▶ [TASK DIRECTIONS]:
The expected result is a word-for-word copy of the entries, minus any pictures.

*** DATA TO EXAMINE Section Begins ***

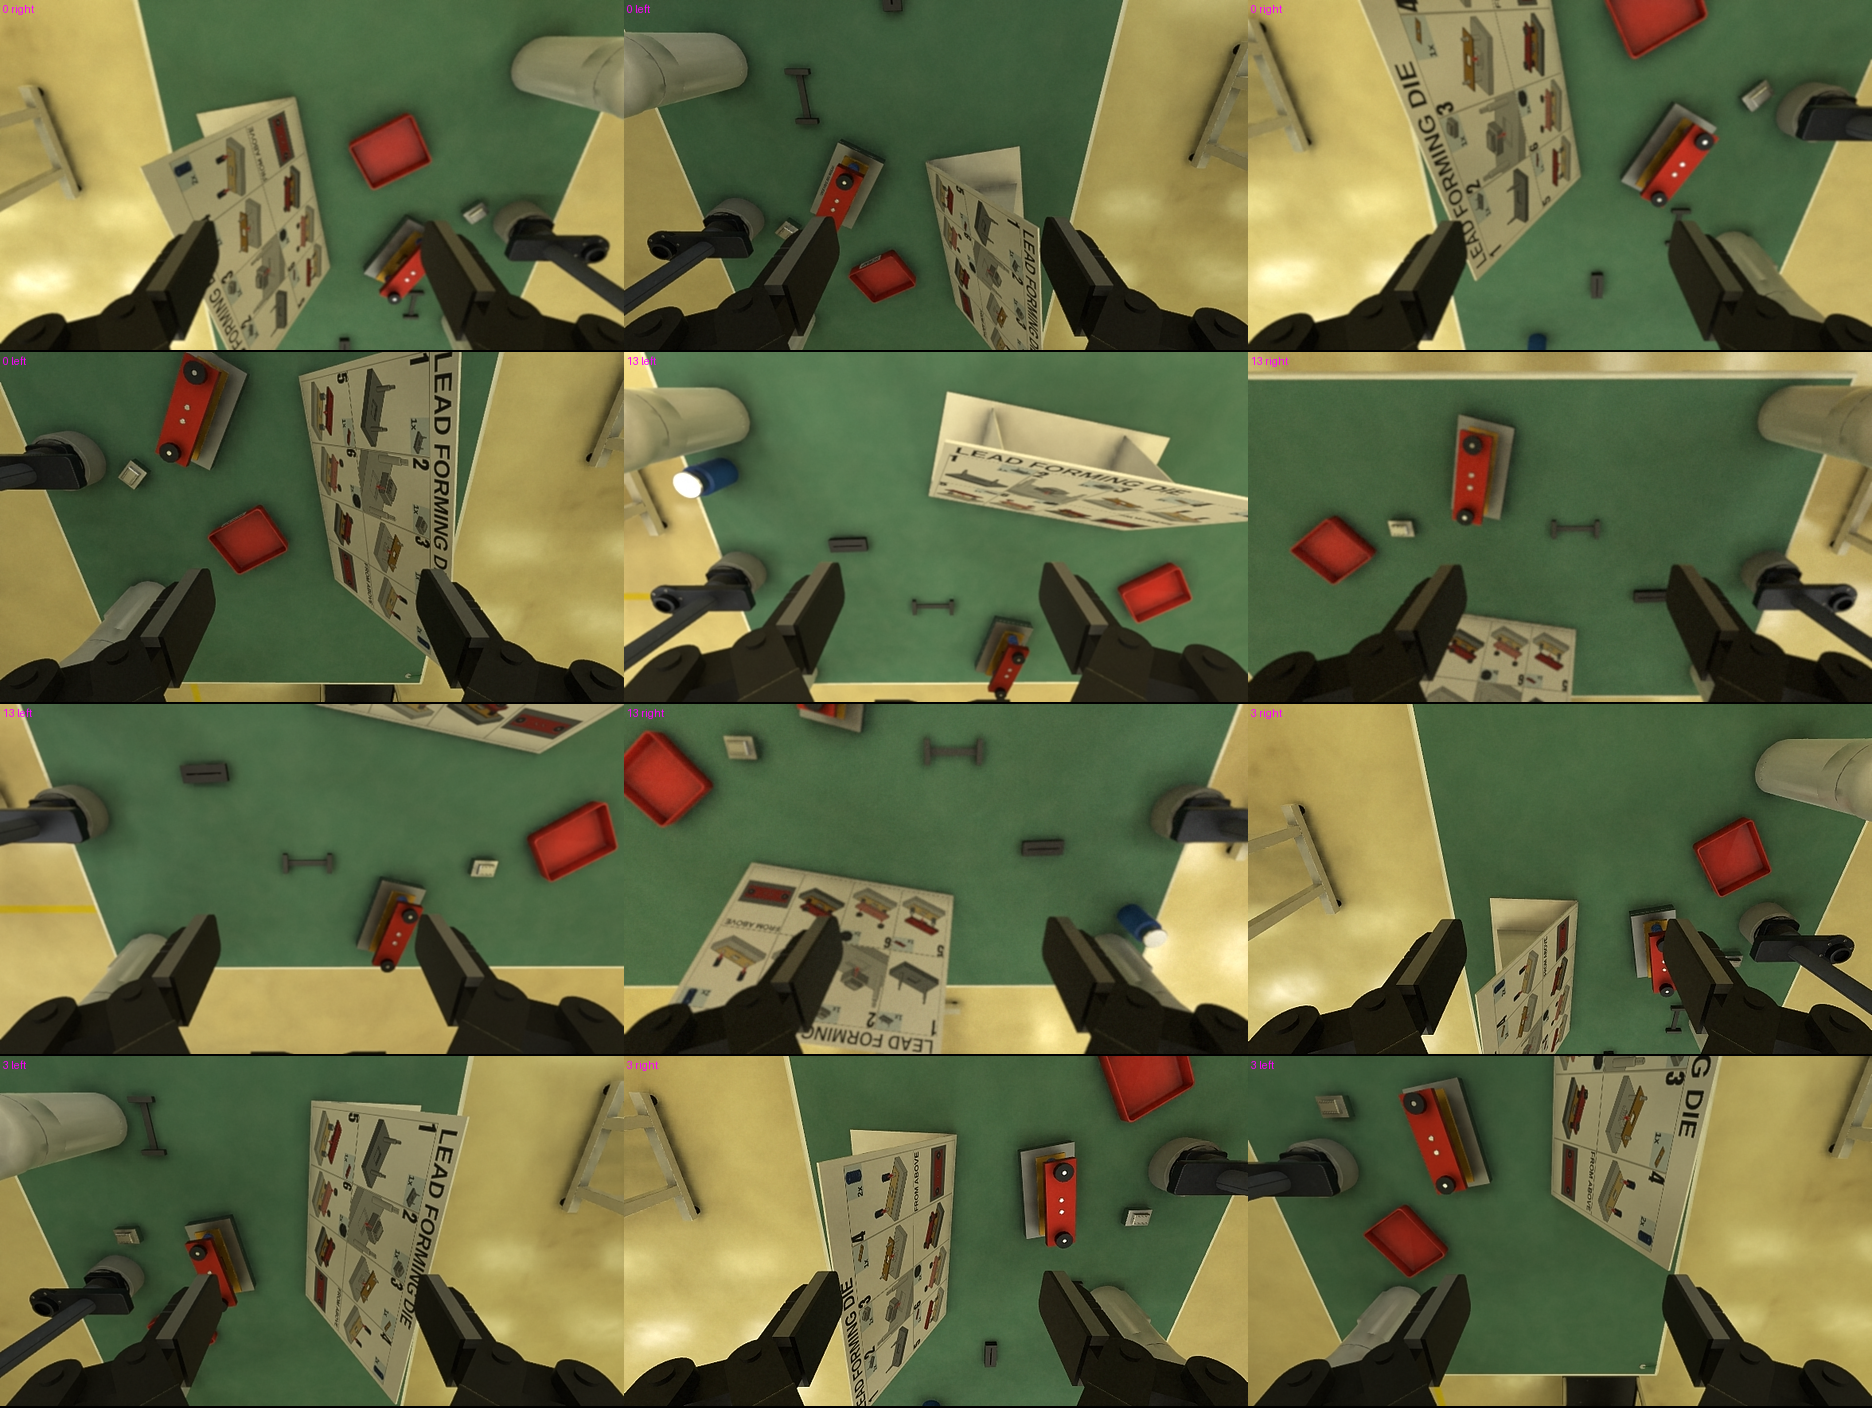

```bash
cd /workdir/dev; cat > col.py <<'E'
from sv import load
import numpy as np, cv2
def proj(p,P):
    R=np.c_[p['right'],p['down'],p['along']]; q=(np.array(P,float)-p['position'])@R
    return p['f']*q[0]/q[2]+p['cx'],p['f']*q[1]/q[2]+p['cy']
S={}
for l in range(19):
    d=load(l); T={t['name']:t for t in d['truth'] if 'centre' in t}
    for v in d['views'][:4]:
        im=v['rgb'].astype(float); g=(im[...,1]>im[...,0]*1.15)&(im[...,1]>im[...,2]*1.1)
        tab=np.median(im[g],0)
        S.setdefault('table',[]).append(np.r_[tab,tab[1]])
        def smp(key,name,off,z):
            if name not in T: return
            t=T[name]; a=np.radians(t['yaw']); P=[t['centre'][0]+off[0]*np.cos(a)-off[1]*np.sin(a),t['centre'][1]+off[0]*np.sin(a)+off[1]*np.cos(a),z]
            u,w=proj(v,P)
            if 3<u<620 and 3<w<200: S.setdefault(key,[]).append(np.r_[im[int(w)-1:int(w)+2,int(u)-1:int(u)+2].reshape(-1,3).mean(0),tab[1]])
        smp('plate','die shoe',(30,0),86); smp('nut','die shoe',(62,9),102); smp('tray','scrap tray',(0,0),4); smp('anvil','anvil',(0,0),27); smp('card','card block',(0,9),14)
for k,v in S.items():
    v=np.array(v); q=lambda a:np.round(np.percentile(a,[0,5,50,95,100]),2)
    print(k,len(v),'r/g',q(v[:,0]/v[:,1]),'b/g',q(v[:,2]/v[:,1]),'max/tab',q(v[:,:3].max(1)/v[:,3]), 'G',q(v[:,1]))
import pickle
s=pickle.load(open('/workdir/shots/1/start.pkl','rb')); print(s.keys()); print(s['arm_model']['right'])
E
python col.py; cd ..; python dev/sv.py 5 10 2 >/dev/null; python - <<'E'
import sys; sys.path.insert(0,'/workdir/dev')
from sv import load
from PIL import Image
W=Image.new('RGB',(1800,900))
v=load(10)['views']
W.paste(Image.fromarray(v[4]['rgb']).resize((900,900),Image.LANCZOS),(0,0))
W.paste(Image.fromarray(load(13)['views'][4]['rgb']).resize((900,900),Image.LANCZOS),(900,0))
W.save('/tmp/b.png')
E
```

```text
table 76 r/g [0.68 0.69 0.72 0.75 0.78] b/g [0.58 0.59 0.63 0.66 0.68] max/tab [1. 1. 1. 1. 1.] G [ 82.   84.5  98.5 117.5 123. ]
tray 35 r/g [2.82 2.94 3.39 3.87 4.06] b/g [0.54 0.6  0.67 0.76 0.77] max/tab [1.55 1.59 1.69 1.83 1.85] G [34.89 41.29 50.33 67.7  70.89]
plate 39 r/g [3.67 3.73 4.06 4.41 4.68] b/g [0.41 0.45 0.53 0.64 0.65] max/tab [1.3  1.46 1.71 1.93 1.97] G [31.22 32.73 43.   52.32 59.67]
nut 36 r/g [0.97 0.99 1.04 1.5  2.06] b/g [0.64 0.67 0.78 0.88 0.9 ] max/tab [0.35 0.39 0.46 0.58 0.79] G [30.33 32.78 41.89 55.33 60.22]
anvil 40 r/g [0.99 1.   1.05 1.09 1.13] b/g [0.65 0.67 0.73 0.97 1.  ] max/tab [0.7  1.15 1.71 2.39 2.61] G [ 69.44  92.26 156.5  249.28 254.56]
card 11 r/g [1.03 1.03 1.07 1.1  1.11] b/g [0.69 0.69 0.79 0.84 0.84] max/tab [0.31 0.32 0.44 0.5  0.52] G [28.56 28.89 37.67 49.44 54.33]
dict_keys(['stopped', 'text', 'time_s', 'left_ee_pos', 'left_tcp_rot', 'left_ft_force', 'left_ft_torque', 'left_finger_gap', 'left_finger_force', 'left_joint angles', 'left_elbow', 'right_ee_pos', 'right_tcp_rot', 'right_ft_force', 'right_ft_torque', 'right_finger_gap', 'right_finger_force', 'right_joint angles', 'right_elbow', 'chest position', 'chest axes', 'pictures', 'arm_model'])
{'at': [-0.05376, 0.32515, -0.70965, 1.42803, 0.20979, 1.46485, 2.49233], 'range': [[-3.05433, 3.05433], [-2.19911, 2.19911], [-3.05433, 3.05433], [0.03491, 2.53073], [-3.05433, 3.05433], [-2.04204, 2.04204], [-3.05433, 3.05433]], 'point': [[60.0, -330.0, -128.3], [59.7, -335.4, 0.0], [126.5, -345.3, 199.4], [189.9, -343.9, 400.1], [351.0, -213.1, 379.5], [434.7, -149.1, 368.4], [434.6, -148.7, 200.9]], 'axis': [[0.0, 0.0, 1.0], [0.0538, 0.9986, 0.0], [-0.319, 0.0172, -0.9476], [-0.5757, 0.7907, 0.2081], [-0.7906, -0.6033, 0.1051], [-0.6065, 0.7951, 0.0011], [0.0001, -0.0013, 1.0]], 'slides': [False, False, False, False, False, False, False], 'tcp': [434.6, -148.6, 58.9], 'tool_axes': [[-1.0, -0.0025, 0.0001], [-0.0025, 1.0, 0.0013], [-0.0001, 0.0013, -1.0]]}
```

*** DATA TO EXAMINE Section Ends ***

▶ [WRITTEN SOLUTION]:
```bash
cd /workdir/dev; cat > col.py <<'E'
from sv import load
import numpy as np, cv2
def proj(p,P):
    R=np.c_[p['right'],p['down'],p['along']]; q=(np.array(P,float)-p['position'])@R
    return p['f']*q[0]/q[2]+p['cx'],p['f']*q[1]/q[2]+p['cy']
S={}
for l in range(19):
    d=load(l); T={t['name']:t for t in d['truth'] if 'centre' in t}
    for v in d['views'][:4]:
        im=v['rgb'].astype(float); g=(im[...,1]>im[...,0]*1.15)&(im[...,1]>im[...,2]*1.1)
        tab=np.median(im[g],0)
        S.setdefault('table',[]).append(np.r_[tab,tab[1]])
        def smp(key,name,off,z):
            if name not in T: return
            t=T[name]; a=np.radians(t['yaw']); P=[t['centre'][0]+off[0]*np.cos(a)-off[1]*np.sin(a),t['centre'][1]+off[0]*np.sin(a)+off[1]*np.cos(a),z]
            u,w=proj(v,P)
            if 3<u<620 and 3<w<200: S.setdefault(key,[]).append(np.r_[im[int(w)-1:int(w)+2,int(u)-1:int(u)+2].reshape(-1,3).mean(0),tab[1]])
        smp('plate','die shoe',(30,0),86); smp('nut','die shoe',(62,9),102); smp('tray','scrap tray',(0,0),4); smp('anvil','anvil',(0,0),27); smp('card','card block',(0,9),14)
for k,v in S.items():
    v=np.array(v); q=lambda a:np.round(np.percentile(a,[0,5,50,95,100]),2)
    print(k,len(v),'r/g',q(v[:,0]/v[:,1]),'b/g',q(v[:,2]/v[:,1]),'max/tab',q(v[:,:3].max(1)/v[:,3]), 'G',q(v[:,1]))
import pickle
s=pickle.load(open('/workdir/shots/1/start.pkl','rb')); print(s.keys()); print(s['arm_model']['right'])
E
python col.py; cd ..; python dev/sv.py 5 10 2 >/dev/null; python - <<'E'
import sys; sys.path.insert(0,'/workdir/dev')
from sv import load
from PIL import Image
W=Image.new('RGB',(1800,900))
v=load(10)['views']
W.paste(Image.fromarray(v[4]['rgb']).resize((900,900),Image.LANCZOS),(0,0))
W.paste(Image.fromarray(load(13)['views'][4]['rgb']).resize((900,900),Image.LANCZOS),(900,0))
W.save('/tmp/b.png')
E
```

```text
table 76 r/g [0.68 0.69 0.72 0.75 0.78] b/g [0.58 0.59 0.63 0.66 0.68] max/tab [1. 1. 1. 1. 1.] G [ 82.   84.5  98.5 117.5 123. ]
tray 35 r/g [2.82 2.94 3.39 3.87 4.06] b/g [0.54 0.6  0.67 0.76 0.77] max/tab [1.55 1.59 1.69 1.83 1.85] G [34.89 41.29 50.33 67.7  70.89]
plate 39 r/g [3.67 3.73 4.06 4.41 4.68] b/g [0.41 0.45 0.53 0.64 0.65] max/tab [1.3  1.46 1.71 1.93 1.97] G [31.22 32.73 43.   52.32 59.67]
nut 36 r/g [0.97 0.99 1.04 1.5  2.06] b/g [0.64 0.67 0.78 0.88 0.9 ] max/tab [0.35 0.39 0.46 0.58 0.79] G [30.33 32.78 41.89 55.33 60.22]
anvil 40 r/g [0.99 1.   1.05 1.09 1.13] b/g [0.65 0.67 0.73 0.97 1.  ] max/tab [0.7  1.15 1.71 2.39 2.61] G [ 69.44  92.26 156.5  249.28 254.56]
card 11 r/g [1.03 1.03 1.07 1.1  1.11] b/g [0.69 0.69 0.79 0.84 0.84] max/tab [0.31 0.32 0.44 0.5  0.52] G [28.56 28.89 37.67 49.44 54.33]
dict_keys(['stopped', 'text', 'time_s', 'left_ee_pos', 'left_tcp_rot', 'left_ft_force', 'left_ft_torque', 'left_finger_gap', 'left_finger_force', 'left_joint angles', 'left_elbow', 'right_ee_pos', 'right_tcp_rot', 'right_ft_force', 'right_ft_torque', 'right_finger_gap', 'right_finger_force', 'right_joint angles', 'right_elbow', 'chest position', 'chest axes', 'pictures', 'arm_model'])
{'at': [-0.05376, 0.32515, -0.70965, 1.42803, 0.20979, 1.46485, 2.49233], 'range': [[-3.05433, 3.05433], [-2.19911, 2.19911], [-3.05433, 3.05433], [0.03491, 2.53073], [-3.05433, 3.05433], [-2.04204, 2.04204], [-3.05433, 3.05433]], 'point': [[60.0, -330.0, -128.3], [59.7, -335.4, 0.0], [126.5, -345.3, 199.4], [189.9, -343.9, 400.1], [351.0, -213.1, 379.5], [434.7, -149.1, 368.4], [434.6, -148.7, 200.9]], 'axis': [[0.0, 0.0, 1.0], [0.0538, 0.9986, 0.0], [-0.319, 0.0172, -0.9476], [-0.5757, 0.7907, 0.2081], [-0.7906, -0.6033, 0.1051], [-0.6065, 0.7951, 0.0011], [0.0001, -0.0013, 1.0]], 'slides': [False, False, False, False, False, False, False], 'tcp': [434.6, -148.6, 58.9], 'tool_axes': [[-1.0, -0.0025, 0.0001], [-0.0025, 1.0, 0.0013], [-0.0001, 0.0013, -1.0]]}
```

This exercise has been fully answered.